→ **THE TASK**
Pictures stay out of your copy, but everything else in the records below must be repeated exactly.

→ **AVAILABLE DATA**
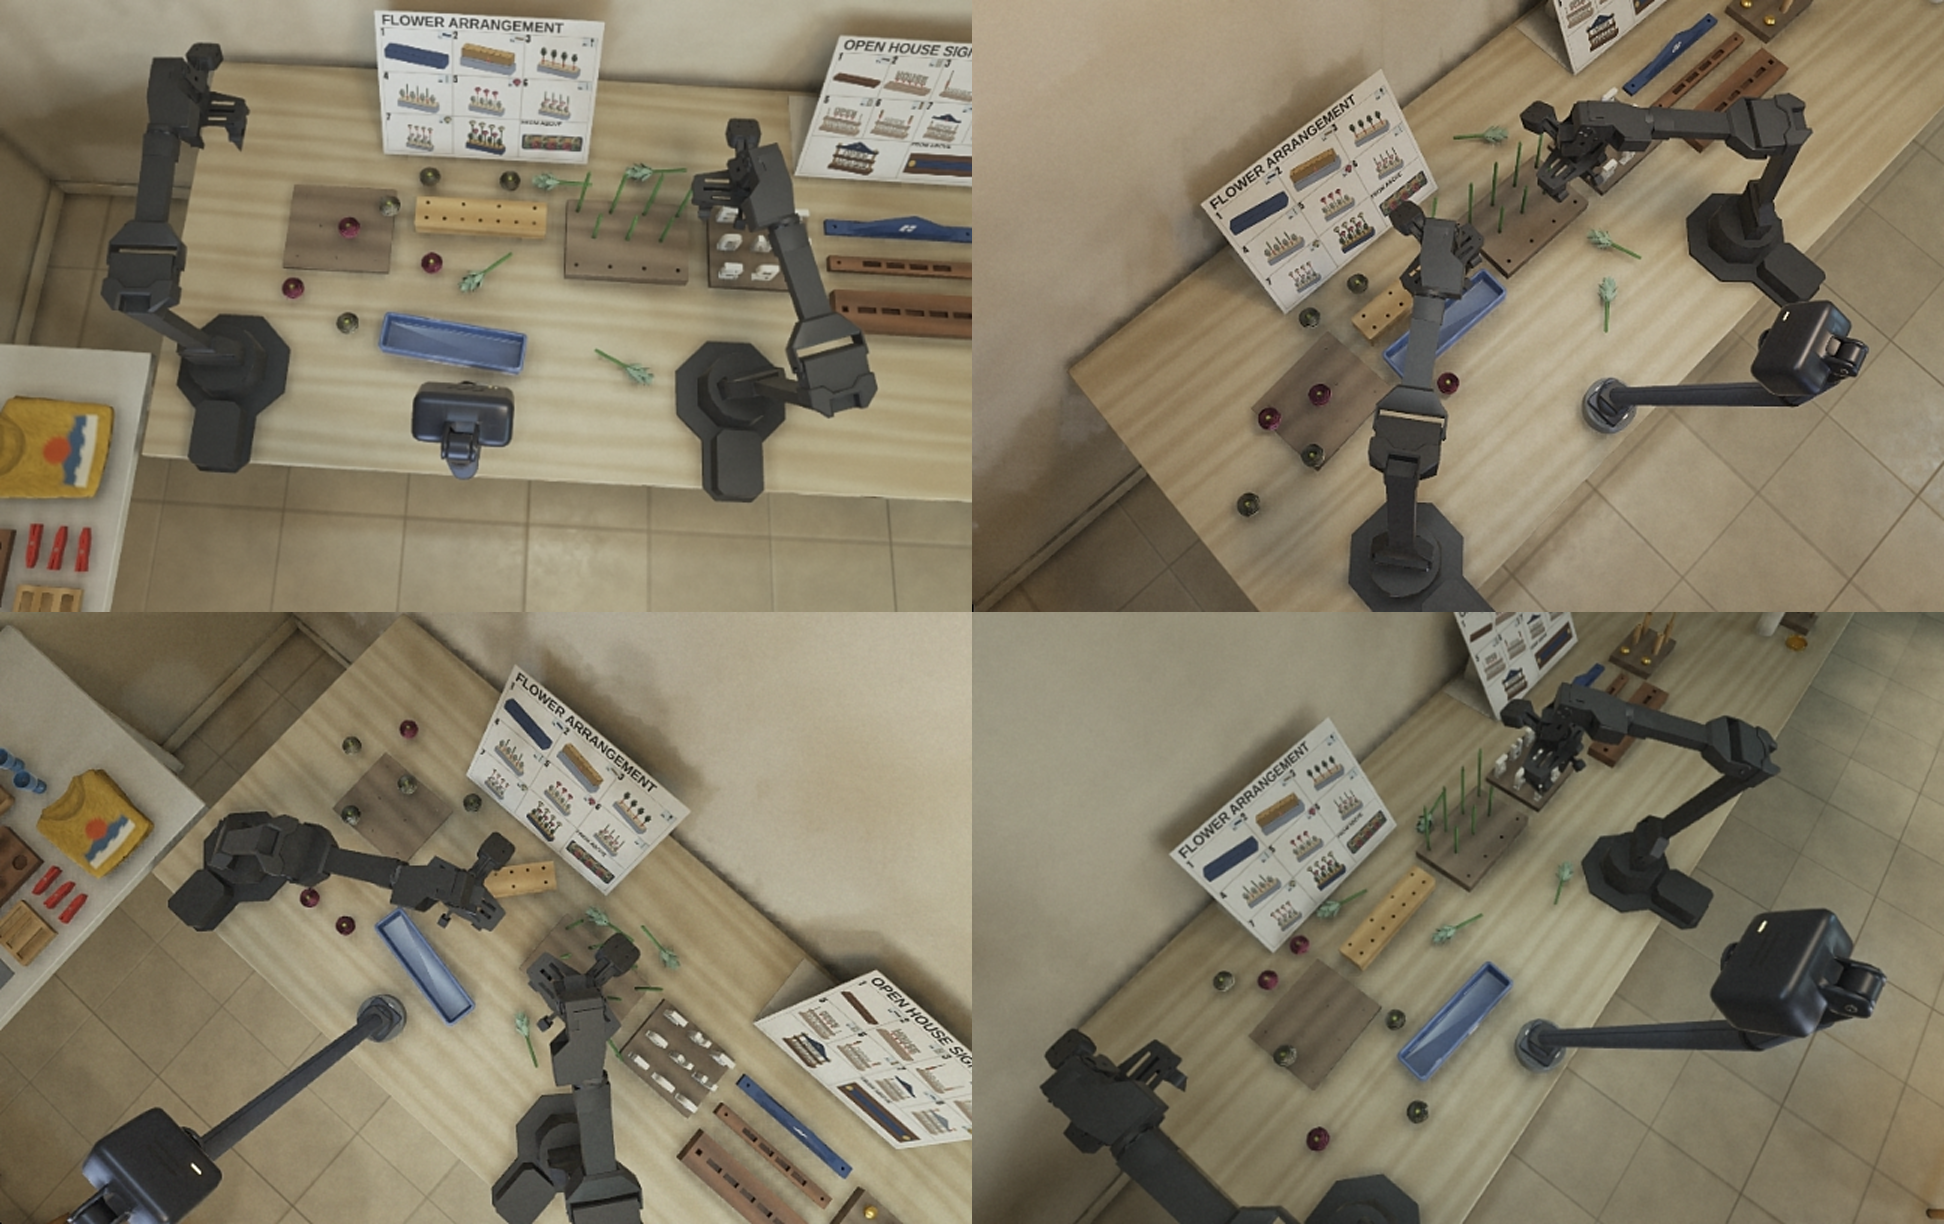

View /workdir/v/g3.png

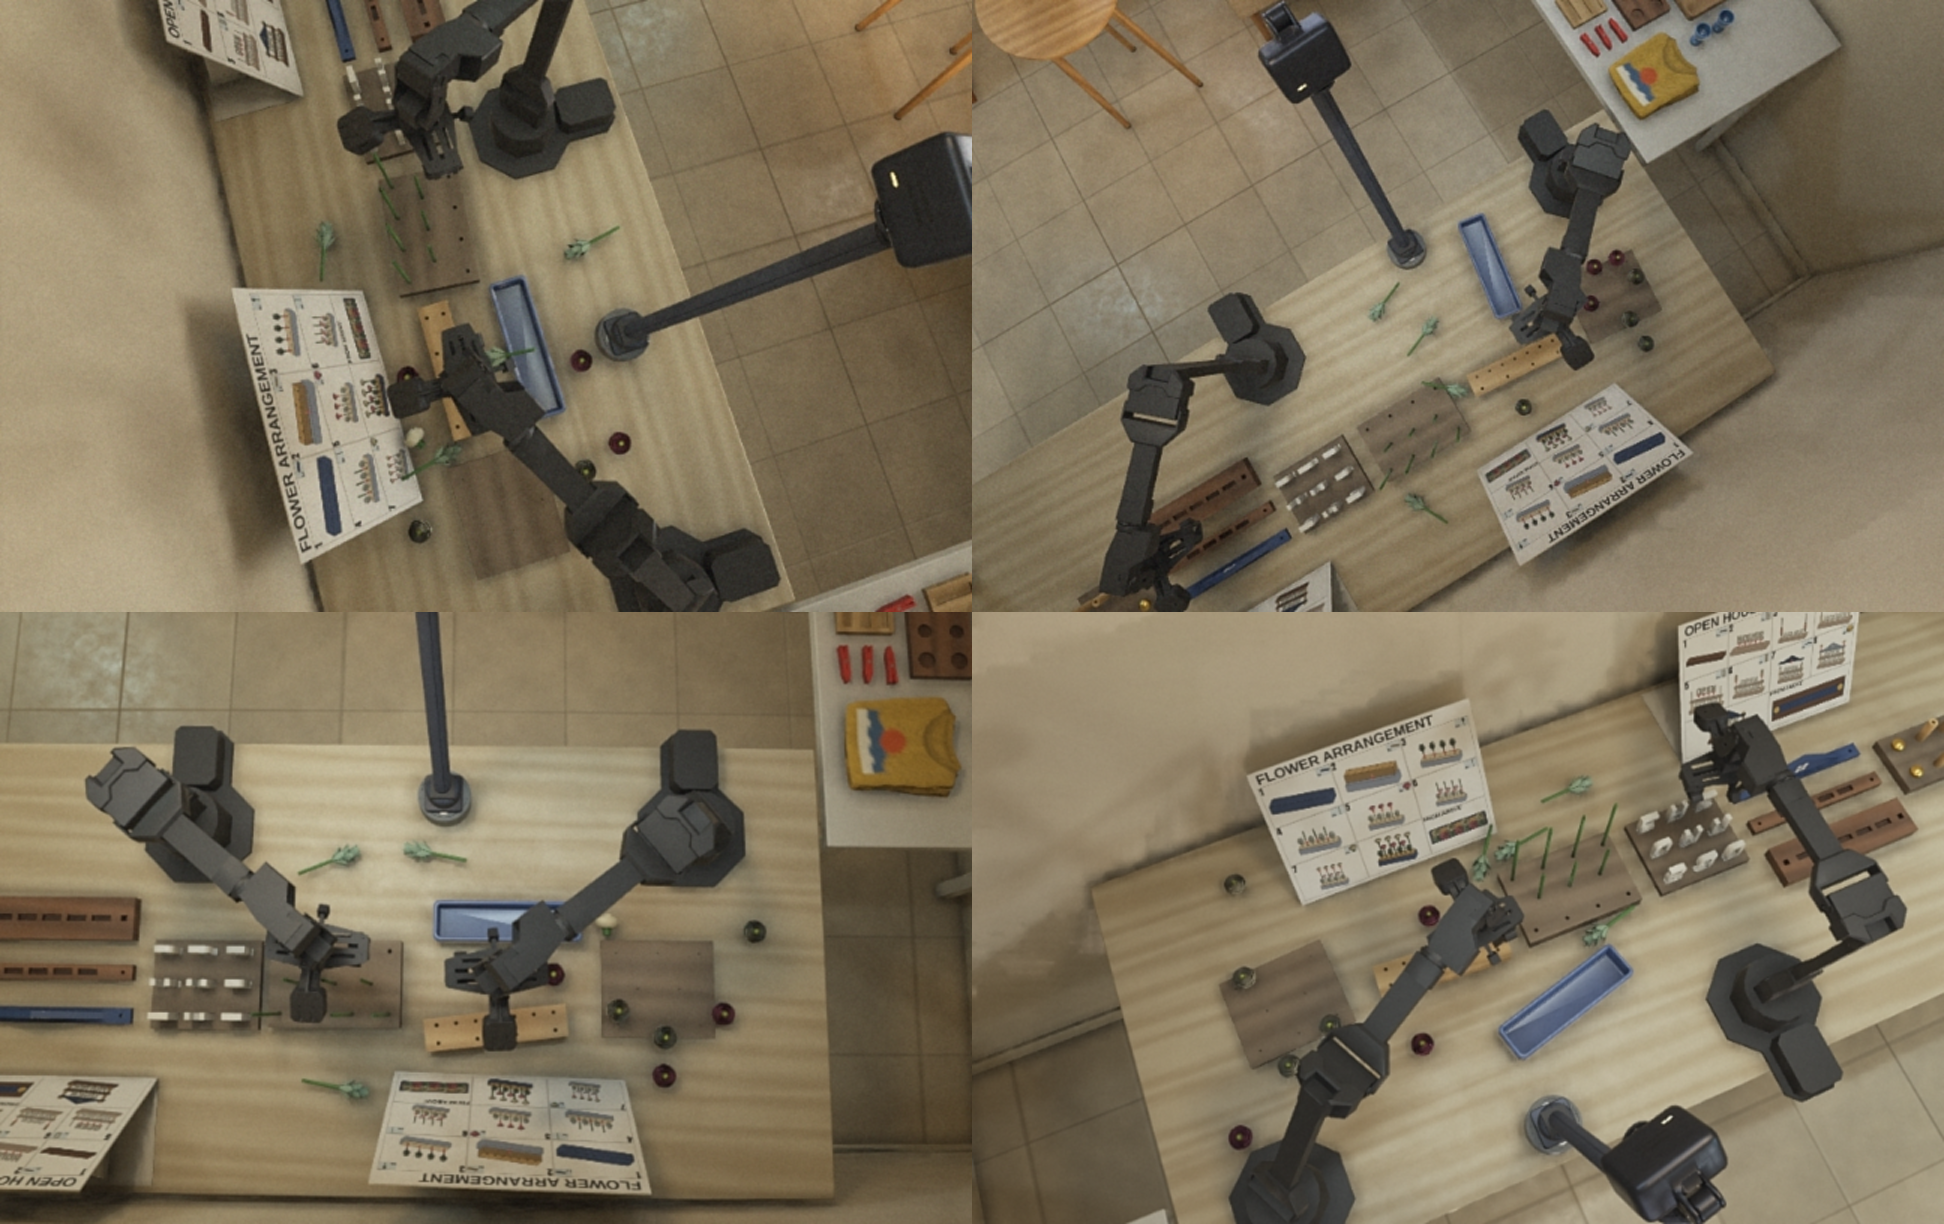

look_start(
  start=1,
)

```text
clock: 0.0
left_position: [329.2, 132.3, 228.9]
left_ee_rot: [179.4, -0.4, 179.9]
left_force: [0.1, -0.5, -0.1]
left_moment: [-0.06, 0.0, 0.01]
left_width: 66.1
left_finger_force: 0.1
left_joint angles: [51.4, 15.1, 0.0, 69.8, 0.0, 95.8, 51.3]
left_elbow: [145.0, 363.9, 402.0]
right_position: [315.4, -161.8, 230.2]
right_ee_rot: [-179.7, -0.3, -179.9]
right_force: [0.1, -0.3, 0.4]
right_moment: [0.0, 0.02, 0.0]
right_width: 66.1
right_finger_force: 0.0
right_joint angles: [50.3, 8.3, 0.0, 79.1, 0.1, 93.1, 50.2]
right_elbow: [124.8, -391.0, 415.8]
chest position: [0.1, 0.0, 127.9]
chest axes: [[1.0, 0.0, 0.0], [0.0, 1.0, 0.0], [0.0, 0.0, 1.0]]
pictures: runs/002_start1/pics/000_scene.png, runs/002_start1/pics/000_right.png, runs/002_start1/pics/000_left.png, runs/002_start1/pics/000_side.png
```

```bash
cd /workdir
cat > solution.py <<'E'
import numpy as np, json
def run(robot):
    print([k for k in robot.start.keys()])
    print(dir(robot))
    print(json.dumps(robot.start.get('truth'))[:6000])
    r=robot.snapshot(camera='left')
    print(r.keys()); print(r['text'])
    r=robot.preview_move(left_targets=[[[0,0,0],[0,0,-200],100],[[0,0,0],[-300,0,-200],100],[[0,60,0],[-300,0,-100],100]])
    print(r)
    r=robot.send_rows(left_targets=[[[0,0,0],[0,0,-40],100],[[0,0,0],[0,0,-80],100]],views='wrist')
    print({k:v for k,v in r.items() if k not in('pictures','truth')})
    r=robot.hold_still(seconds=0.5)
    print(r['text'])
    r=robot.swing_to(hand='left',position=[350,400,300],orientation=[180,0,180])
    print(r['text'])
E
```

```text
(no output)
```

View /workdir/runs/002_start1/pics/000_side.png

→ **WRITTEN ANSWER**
View /workdir/v/g3.png


look_start(
  start=1,
)

```text
clock: 0.0
left_position: [329.2, 132.3, 228.9]
left_ee_rot: [179.4, -0.4, 179.9]
left_force: [0.1, -0.5, -0.1]
left_moment: [-0.06, 0.0, 0.01]
left_width: 66.1
left_finger_force: 0.1
left_joint angles: [51.4, 15.1, 0.0, 69.8, 0.0, 95.8, 51.3]
left_elbow: [145.0, 363.9, 402.0]
right_position: [315.4, -161.8, 230.2]
right_ee_rot: [-179.7, -0.3, -179.9]
right_force: [0.1, -0.3, 0.4]
right_moment: [0.0, 0.02, 0.0]
right_width: 66.1
right_finger_force: 0.0
right_joint angles: [50.3, 8.3, 0.0, 79.1, 0.1, 93.1, 50.2]
right_elbow: [124.8, -391.0, 415.8]
chest position: [0.1, 0.0, 127.9]
chest axes: [[1.0, 0.0, 0.0], [0.0, 1.0, 0.0], [0.0, 0.0, 1.0]]
pictures: runs/002_start1/pics/000_scene.png, runs/002_start1/pics/000_right.png, runs/002_start1/pics/000_left.png, runs/002_start1/pics/000_side.png
```

```bash
cd /workdir
cat > solution.py <<'E'
import numpy as np, json
def run(robot):
    print([k for k in robot.start.keys()])
    print(dir(robot))
    print(json.dumps(robot.start.get('truth'))[:6000])
    r=robot.snapshot(camera='left')
    print(r.keys()); print(r['text'])
    r=robot.preview_move(left_targets=[[[0,0,0],[0,0,-200],100],[[0,0,0],[-300,0,-200],100],[[0,60,0],[-300,0,-100],100]])
    print(r)
    r=robot.send_rows(left_targets=[[[0,0,0],[0,0,-40],100],[[0,0,0],[0,0,-80],100]],views='wrist')
    print({k:v for k,v in r.items() if k not in('pictures','truth')})
    r=robot.hold_still(seconds=0.5)
    print(r['text'])
    r=robot.swing_to(hand='left',position=[350,400,300],orientation=[180,0,180])
    print(r['text'])
E
```

```text
(no output)
```

View /workdir/runs/002_start1/pics/000_side.png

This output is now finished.